Lo ascolti e vorresti che tutte le persone conoscessero questo uomo: perché Aurelio, prima di essere frate, è un uomo.
Un uomo che non dimentica di ringraziare la donna che gli ha dato la vita: la sua mamma.
Un uomo che non dimentica di ringraziare le mamme di tutti i suoi fratelli perché “la loro è una maternità che, superando la carne e il sangue, crea legami spirituali di parentela indistruttibili.“
Un uomo che si spoglia del saio della santità con cui l’immaginario veste i sacerdoti e mostra la sua carne e il suo cuore di uomo peccatore, fragile che urla al Signore: “Misericordia!”
Si riconosce peccatore perdonato e chiede misericordia, senza mai smettere di usare a sua volta misericordia verso la miseria dei suoi simili.
Un uomo che era solo un ragazzo quando il Signore l’ha chiamato ad essere artefice dell’incontro tra ogni uomo e Gesù.

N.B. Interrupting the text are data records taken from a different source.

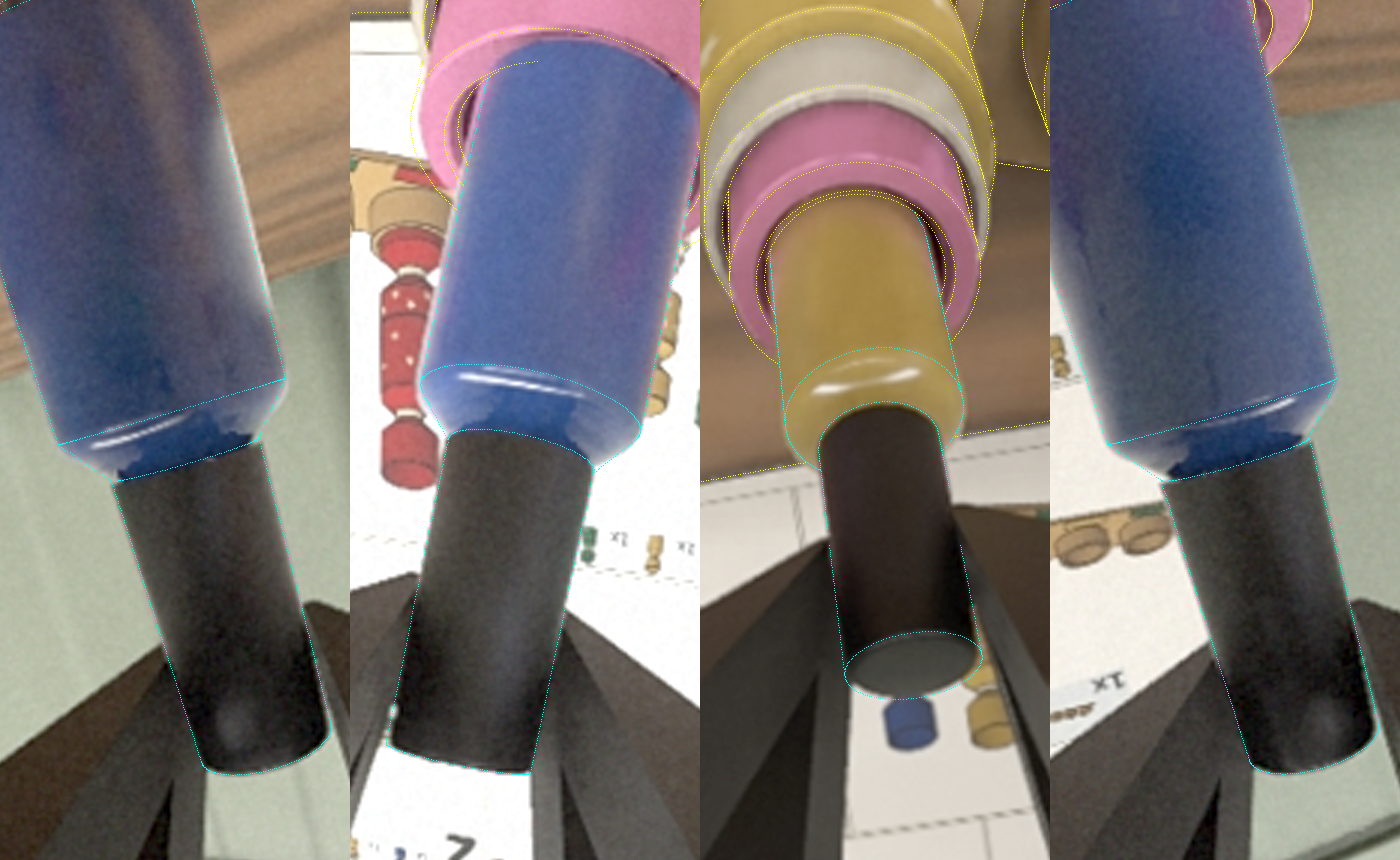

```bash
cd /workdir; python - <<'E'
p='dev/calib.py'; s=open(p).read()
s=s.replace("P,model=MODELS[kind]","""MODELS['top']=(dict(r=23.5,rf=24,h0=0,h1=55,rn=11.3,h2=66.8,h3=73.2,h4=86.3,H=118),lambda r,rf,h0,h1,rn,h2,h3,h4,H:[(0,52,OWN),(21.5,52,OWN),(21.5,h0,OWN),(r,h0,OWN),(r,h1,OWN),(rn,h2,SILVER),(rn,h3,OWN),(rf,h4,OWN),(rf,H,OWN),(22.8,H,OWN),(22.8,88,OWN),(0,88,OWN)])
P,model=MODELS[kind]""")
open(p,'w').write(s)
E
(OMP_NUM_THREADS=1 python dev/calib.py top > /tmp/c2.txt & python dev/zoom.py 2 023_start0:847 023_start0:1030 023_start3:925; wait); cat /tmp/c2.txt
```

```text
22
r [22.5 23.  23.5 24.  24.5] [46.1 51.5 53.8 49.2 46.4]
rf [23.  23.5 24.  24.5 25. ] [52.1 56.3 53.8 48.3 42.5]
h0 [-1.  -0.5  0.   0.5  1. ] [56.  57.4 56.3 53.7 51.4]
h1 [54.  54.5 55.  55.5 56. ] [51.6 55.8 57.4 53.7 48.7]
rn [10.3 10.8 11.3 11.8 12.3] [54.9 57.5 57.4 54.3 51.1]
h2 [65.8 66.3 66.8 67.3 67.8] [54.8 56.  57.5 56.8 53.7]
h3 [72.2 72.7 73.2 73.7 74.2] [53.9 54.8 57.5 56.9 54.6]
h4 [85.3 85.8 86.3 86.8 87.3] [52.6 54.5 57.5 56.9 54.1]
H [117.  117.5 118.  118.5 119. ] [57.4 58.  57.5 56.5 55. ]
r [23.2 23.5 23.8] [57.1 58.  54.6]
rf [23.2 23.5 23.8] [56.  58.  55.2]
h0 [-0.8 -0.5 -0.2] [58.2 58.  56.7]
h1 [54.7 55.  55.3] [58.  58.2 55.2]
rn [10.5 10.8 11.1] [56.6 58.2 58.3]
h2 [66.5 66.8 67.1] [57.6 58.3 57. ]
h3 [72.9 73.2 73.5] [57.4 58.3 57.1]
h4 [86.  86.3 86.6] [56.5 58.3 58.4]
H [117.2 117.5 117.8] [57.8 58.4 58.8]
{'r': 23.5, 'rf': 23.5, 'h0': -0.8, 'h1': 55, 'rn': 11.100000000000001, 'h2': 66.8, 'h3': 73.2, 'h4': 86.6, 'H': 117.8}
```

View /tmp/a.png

“Ecco chi sono i veri cristiani e i consacrati. Sono persone che vivono vicino a Gesù, che ascoltano e vivono la sua Parola di vita e non trattengono la misericordia ricevuta per sé, ma la trasmettono. Essi hanno il compito di chiamare l’uomo e di portarlo a Gesù. Questo vuol dire papa Francesco, quando sprona i religiosi a svegliare il mondo.” dice ancora fra’ Aurelio nella sua omelia semplice e sincera.
“Cosa vuoi che io faccia per te?” chiede Gesù al cieco che lo chiamava con disperata speranza, nel racconto del Vangelo di Marco. “ Che io ritorni a vedere.” rispose il cieco che, pur non vedendo il suo Salvatore, aveva sentito la sua presenza. Alcune persone sono di ostacolo alla realizzazione dell’incontro tra il cieco con Gesù. Scrive Marco, che molti rimproveravano il cieco, perché tacesse. Ma il grido dell’uomo arriva sempre al cuore di Dio, nonostante gli impedimenti di alcuni.
“Cosa vuoi che io faccia per te?” chiede Gesù ad ognuno di noi, oggi. Egli sa che nel cuore di ogni uomo c’è un anelito alla felicità e alla gioia piena e non si stanca di passargli accanto, continuamente. E vicino a Lui ci sono persone che sentono quel grido di dolore. “Ecco chi è il vero religioso: è chi, dopo aver incontrato la misericordia del Signore, usa a sua volta misericordia verso la miseria dei suoi simili. Si avvicina al suo prossimo e gli dice: «Coraggio! Alzati! Ti chiama!».” spiega fra’ Aurelio.
Fra’ Aurelio, il servo “inutile” che non aspetta una ricompensa, è felice di “servire” e solo questo gli basta. Lo guardi, lo ascolti e non puoi non sentirti amato da qual frate cappuccino che da 50 anni compie il miracolo di portare ogni fratello al Padre.
“Questo cieco guarito saprà a sua volta accogliere la miseria dei suoi fratelli, o sarà uno che vorrà tenersi tutto il bene per sé e li farà ancora zittire nel loro grido di dolore? La risposta a questa domanda il Vangelo oggi la affida a ciascuno di noi. “ conclude fra’ Aurelio.
“Una volta portato l’uomo a Gesù, il discepolo si ritira.”
Ed è così che, fra’ Aurelio, al termine della celebrazione, dopo esser andato incontro ai fratelli che vogliono stringerlo e ringraziarlo per il dono fatto a tutti loro pronunciando il suo “Sì” al Signore, se ne va, umilmente, come umilmente si è mostrato.
E noi, sappiamo a nostra volta infondere coraggio e speranza a questa nostra umanità assetata di vita, di pace e di bene?
E noi, sappiamo a nostra volta dire «Coraggio! Alzati! Ti chiama!»?
Imparare a vedere la perfezione invisibile agli occhi degli altri, quella unicità che rende tutti Amabili e degni di essere visti.